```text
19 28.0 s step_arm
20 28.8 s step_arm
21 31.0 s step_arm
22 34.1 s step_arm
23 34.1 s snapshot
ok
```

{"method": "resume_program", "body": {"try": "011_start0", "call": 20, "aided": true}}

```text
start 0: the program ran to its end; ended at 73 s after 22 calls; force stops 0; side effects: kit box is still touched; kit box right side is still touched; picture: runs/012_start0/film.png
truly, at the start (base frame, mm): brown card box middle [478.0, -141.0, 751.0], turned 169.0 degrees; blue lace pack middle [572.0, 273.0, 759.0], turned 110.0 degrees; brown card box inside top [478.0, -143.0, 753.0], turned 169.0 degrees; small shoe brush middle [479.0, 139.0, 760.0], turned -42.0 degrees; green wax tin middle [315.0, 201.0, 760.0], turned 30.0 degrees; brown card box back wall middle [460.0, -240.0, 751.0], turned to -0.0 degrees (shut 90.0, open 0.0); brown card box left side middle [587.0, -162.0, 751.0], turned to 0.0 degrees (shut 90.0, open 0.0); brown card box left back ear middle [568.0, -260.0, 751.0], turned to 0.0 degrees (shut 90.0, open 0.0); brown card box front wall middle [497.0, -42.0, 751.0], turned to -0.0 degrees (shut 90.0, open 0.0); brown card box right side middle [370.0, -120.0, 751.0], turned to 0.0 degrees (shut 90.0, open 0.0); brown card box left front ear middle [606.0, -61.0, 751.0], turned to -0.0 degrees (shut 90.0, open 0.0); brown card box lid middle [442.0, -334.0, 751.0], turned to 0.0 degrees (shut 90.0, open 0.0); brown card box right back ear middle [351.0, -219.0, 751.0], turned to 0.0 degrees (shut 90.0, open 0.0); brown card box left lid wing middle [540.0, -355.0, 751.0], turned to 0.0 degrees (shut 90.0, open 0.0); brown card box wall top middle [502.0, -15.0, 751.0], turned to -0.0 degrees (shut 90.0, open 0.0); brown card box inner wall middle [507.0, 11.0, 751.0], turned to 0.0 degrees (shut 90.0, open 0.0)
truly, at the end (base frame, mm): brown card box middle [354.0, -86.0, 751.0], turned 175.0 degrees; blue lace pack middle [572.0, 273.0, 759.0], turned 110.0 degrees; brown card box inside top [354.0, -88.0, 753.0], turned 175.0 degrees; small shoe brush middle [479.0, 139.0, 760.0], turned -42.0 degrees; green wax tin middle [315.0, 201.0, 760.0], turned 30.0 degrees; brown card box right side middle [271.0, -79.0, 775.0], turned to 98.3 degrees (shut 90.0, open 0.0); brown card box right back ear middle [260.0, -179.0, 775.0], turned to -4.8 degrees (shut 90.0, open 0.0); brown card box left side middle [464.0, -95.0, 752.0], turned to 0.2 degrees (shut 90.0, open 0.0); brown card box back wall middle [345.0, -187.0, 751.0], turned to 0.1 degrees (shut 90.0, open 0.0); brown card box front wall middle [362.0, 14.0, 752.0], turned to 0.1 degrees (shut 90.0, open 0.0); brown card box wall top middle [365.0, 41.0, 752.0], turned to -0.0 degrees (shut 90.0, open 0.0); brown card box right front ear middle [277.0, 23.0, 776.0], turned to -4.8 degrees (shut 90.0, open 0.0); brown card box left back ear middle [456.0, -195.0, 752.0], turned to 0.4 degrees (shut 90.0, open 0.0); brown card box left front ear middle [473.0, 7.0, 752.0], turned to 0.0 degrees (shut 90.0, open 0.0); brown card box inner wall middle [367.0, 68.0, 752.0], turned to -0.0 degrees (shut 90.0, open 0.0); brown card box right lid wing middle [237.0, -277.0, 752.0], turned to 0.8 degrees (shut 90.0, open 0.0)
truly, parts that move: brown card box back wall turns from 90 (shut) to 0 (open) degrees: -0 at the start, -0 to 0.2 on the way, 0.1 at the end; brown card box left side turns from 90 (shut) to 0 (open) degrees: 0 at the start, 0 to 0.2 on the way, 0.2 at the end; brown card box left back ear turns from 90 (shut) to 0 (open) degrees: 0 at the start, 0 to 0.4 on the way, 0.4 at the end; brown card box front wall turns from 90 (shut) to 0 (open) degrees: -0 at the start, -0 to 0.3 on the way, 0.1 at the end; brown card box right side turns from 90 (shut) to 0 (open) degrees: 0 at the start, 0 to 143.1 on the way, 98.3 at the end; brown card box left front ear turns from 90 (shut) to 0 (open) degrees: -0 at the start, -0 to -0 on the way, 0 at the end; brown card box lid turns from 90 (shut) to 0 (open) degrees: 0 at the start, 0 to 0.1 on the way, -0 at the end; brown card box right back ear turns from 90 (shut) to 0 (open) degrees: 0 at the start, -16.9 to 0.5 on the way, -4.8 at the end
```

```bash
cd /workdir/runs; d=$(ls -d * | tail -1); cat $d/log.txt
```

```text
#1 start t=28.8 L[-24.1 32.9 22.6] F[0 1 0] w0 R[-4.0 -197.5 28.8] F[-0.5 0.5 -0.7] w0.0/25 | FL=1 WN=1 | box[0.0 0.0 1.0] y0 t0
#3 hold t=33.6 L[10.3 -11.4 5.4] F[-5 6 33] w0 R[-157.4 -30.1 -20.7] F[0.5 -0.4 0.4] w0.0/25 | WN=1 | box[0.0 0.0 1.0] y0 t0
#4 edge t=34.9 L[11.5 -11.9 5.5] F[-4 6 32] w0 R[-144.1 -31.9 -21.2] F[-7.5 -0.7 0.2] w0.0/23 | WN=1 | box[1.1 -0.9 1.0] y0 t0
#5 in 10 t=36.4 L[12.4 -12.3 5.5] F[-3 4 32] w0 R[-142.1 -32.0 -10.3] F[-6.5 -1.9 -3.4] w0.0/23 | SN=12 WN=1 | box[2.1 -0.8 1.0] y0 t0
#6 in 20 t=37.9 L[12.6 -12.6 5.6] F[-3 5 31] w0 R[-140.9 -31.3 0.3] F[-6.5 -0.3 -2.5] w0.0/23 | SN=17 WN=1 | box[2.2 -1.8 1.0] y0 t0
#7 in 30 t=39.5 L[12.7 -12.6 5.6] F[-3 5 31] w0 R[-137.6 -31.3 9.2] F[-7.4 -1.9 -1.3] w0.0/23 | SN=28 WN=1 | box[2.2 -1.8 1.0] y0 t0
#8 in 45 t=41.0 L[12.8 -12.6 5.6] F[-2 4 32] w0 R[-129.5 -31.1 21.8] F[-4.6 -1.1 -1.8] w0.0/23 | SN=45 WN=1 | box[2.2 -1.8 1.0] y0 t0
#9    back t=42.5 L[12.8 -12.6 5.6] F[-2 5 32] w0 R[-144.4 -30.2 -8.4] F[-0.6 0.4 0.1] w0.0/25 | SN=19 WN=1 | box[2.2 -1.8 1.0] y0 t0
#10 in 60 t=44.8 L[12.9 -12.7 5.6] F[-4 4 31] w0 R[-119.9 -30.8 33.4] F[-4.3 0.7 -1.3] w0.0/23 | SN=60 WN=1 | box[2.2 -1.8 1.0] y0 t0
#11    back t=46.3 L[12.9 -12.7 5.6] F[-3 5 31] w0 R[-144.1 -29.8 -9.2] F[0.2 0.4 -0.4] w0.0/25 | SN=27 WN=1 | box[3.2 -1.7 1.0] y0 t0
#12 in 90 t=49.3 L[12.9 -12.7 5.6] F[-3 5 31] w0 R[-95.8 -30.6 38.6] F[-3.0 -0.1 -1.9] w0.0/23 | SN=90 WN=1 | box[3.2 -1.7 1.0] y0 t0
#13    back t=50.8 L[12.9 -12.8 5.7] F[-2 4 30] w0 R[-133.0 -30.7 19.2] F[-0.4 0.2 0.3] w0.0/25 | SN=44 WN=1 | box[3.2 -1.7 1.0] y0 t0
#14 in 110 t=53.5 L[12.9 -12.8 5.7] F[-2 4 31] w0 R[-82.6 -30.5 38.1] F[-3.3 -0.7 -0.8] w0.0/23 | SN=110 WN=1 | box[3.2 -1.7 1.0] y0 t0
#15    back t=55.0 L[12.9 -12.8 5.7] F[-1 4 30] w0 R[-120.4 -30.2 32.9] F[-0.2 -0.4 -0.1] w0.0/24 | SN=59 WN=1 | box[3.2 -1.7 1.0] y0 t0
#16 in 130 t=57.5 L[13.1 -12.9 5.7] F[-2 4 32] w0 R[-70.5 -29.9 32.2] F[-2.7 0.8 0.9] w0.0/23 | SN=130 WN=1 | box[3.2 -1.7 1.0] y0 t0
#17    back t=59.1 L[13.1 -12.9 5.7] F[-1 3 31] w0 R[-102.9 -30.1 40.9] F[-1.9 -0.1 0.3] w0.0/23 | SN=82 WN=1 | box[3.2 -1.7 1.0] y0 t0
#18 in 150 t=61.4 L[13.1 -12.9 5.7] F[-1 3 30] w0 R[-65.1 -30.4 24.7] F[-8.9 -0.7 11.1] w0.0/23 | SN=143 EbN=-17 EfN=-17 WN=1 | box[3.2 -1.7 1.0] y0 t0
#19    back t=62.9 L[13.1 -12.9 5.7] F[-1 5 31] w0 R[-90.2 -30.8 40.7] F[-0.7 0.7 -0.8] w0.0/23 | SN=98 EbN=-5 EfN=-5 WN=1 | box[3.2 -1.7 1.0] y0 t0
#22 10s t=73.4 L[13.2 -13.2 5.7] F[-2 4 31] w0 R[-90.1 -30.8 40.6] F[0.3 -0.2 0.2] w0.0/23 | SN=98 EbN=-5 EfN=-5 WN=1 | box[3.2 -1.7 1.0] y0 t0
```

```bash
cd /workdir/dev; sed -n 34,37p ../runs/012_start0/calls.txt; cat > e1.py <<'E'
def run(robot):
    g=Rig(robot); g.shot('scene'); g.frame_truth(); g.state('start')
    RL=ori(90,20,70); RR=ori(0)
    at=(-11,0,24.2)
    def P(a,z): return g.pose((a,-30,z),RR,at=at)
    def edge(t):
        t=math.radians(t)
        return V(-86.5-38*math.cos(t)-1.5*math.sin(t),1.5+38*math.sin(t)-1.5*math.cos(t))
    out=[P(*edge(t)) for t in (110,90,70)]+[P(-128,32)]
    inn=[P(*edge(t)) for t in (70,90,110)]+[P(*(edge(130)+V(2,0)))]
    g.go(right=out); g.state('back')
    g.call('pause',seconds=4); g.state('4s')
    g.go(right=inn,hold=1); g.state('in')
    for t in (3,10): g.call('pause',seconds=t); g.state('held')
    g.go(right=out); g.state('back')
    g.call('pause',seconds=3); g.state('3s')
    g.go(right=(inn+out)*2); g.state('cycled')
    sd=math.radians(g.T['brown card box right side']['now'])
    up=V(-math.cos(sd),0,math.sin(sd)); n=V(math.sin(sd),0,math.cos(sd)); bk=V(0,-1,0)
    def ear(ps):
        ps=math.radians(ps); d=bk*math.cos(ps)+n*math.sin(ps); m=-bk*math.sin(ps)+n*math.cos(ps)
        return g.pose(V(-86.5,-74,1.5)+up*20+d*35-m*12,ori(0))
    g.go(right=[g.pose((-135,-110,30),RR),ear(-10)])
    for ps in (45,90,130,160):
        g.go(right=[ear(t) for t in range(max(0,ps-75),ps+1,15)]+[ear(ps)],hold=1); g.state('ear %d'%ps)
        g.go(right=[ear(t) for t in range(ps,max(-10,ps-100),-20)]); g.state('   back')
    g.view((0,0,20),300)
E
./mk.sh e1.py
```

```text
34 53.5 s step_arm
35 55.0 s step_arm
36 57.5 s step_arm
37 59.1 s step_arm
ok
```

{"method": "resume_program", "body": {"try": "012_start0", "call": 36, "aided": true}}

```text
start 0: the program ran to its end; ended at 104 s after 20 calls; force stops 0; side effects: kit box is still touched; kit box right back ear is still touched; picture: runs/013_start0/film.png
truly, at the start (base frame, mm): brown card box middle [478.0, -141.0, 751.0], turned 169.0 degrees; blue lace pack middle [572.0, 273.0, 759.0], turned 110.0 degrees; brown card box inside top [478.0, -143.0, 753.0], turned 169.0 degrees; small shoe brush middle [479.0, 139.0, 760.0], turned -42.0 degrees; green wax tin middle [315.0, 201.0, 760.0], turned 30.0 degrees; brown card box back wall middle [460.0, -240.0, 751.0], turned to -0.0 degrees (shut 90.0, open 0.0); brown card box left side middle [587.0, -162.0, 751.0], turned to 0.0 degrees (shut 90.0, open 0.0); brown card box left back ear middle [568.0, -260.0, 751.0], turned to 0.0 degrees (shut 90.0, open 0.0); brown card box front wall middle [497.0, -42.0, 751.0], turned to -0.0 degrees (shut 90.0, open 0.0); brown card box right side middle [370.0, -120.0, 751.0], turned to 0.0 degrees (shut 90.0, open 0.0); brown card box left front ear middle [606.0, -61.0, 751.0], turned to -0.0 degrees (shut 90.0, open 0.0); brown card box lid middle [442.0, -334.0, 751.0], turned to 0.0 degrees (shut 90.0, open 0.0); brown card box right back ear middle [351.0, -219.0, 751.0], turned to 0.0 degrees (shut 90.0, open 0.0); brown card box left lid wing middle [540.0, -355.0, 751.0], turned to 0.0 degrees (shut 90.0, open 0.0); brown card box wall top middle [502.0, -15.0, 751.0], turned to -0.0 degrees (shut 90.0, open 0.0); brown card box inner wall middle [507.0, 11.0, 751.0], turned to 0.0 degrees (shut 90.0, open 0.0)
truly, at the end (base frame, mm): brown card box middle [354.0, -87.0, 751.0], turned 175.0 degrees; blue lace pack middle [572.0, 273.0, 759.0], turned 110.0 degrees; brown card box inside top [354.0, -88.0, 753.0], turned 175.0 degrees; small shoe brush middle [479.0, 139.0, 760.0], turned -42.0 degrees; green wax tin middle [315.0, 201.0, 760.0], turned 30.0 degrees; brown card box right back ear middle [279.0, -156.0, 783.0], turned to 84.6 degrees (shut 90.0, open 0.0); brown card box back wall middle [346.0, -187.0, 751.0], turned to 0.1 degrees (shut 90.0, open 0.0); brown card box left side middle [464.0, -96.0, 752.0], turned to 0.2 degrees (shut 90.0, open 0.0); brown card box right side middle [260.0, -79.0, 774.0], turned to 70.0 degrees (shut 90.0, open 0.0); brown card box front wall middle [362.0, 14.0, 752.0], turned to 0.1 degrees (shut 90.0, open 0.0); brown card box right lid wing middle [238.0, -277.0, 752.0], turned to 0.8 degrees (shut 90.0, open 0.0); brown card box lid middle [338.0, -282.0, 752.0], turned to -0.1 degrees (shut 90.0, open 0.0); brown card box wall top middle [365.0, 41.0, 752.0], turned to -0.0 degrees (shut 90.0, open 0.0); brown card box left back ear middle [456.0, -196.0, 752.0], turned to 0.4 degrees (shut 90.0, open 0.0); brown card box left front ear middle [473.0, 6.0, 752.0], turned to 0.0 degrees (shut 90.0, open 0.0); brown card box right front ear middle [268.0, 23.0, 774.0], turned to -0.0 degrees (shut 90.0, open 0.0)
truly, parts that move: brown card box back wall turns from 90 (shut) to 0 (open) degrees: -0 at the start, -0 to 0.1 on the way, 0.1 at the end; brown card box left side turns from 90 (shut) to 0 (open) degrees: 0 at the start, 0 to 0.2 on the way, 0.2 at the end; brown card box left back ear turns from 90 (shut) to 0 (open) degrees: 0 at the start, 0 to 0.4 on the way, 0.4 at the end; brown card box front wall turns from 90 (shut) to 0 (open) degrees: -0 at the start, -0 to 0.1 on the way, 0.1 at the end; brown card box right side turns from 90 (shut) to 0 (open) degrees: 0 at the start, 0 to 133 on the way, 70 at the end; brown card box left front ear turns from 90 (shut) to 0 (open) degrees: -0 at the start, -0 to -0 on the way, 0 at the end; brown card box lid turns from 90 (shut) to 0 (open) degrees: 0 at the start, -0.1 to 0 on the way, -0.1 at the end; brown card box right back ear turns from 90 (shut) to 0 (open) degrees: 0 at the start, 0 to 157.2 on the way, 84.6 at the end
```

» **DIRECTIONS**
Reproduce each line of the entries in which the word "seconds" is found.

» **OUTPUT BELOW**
    g.call('pause',seconds=4); g.state('4s')
    for t in (3,10): g.call('pause',seconds=t); g.state('held')
    g.call('pause',seconds=3); g.state('3s')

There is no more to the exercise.